Treinta países —algunos por convicción, otros por cálculo— han reconocido a Edmundo González Urrutia como presidente electo de Venezuela. Aplausos diplomáticos, comunicados floridos, promesas de respaldo a la transición democrática. Y sin embargo, el chavismo sigue en Miraflores, las armas siguen en los cuarteles leales, y la rutina del desastre continúa inalterada. No hay una sola consecuencia política real derivada de ese reconocimiento. Nada ha cambiado. Nada se ha movido.
La escena es familiar: la comunidad internacional hace lo que mejor sabe hacer cuando no quiere hacer nada. Reconoce. Así ocurrió con Guaidó, y antes con las innumerables resoluciones, declaraciones y pronunciamientos que han intentado conjurar la anomalía venezolana con papel sellado y palabras huecas. Ahora le toca el turno a Edmundo González, un diplomático honesto, educado, impecable en las formas… y completamente irrelevante en la práctica.
Porque en Venezuela, el poder no se ejerce en las cumbres ni en las cancillerías. Se ejerce desde los sótanos del Sebin, los escritorios del Alto Mando Militar, y las oficinas en penumbra donde se negocian lealtades con dólares o con miedo. El chavismo, que ha demostrado una envidiable capacidad para simular institucionalidad mientras destruye el Estado, se ríe de los reconocimientos como quien observa condescendiente a un niño que juega a ser adulto.
Edmundo González viaja, se reúne, posa para las fotos, pronuncia discursos que nadie impugna porque nadie teme. Pero dentro del país, su investidura reconocida no tiene ni siquiera la utilidad simbólica de un líder en resistencia. Es una figura que flota, pero no pesa. Que representa una voluntad electoral traicionada, sí, pero sin capacidad de convocar, ordenar o interpelar. Mientras tanto, el país real —el del hambre, los apagones, la represión quirúrgica— sigue gestionado por la macolla de siempre.
El problema no es Edmundo, que hace lo que puede dentro de los márgenes que le han asignado. El problema es la ficción diplomática que pretende sustituir la realidad. La comunidad internacional repite su apuesta por la ilusión: creen que con suficiente retórica, la dictadura se sentirá presionada; que con suficiente presión, negociará; y que, eventualmente, cederá. Pero los hechos desmienten esa lógica una y otra vez.
El chavismo no teme al aislamiento, lo ha incorporado a su mitología fundacional. No teme a las sanciones, que convirtió en excusa para todos sus fracasos. No teme al reconocimiento de la oposición porque ha aprendido a cohabitar con ella, neutralizándola por asfixia o cooptación. El régimen solo teme a una fractura dentro de su sistema de poder: en la FANB, en el PSUV, o en su red de complicidades internacionales.

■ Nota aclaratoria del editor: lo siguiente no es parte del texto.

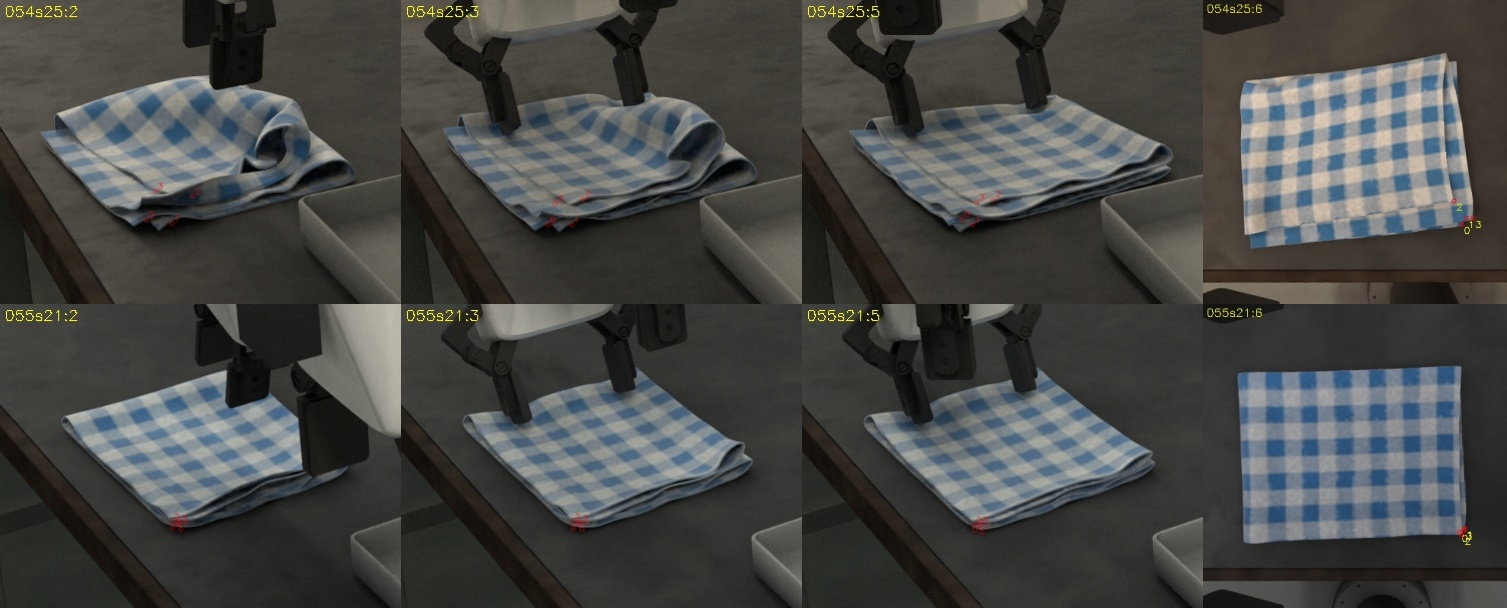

Por eso, mientras el mundo reconoce a Edmundo, el chavismo reconoce su oportunidad. Sabe que esta nueva figura, como las anteriores, puede servir para ganar tiempo, dispersar energías y dar una apariencia de movimiento donde no hay más que inercia. En definitiva, se trata de un reconocimiento tan simbólico como inútil, porque no altera ni un ápice la dinámica fundamental del poder en Venezuela.
¿Significa esto que la comunidad internacional debe abandonar a la oposición democrática? No. Pero sí que debe abandonar la ilusión de que basta con elegir un nuevo interlocutor para cambiar la correlación de fuerzas. En este juego, los nombres cambian, las fotos cambian, los comunicados cambian. Lo único que no cambia es el poder.
Y ese, lamentablemente, sigue teniendo acento cubano, blindaje militar y vocación perpetua.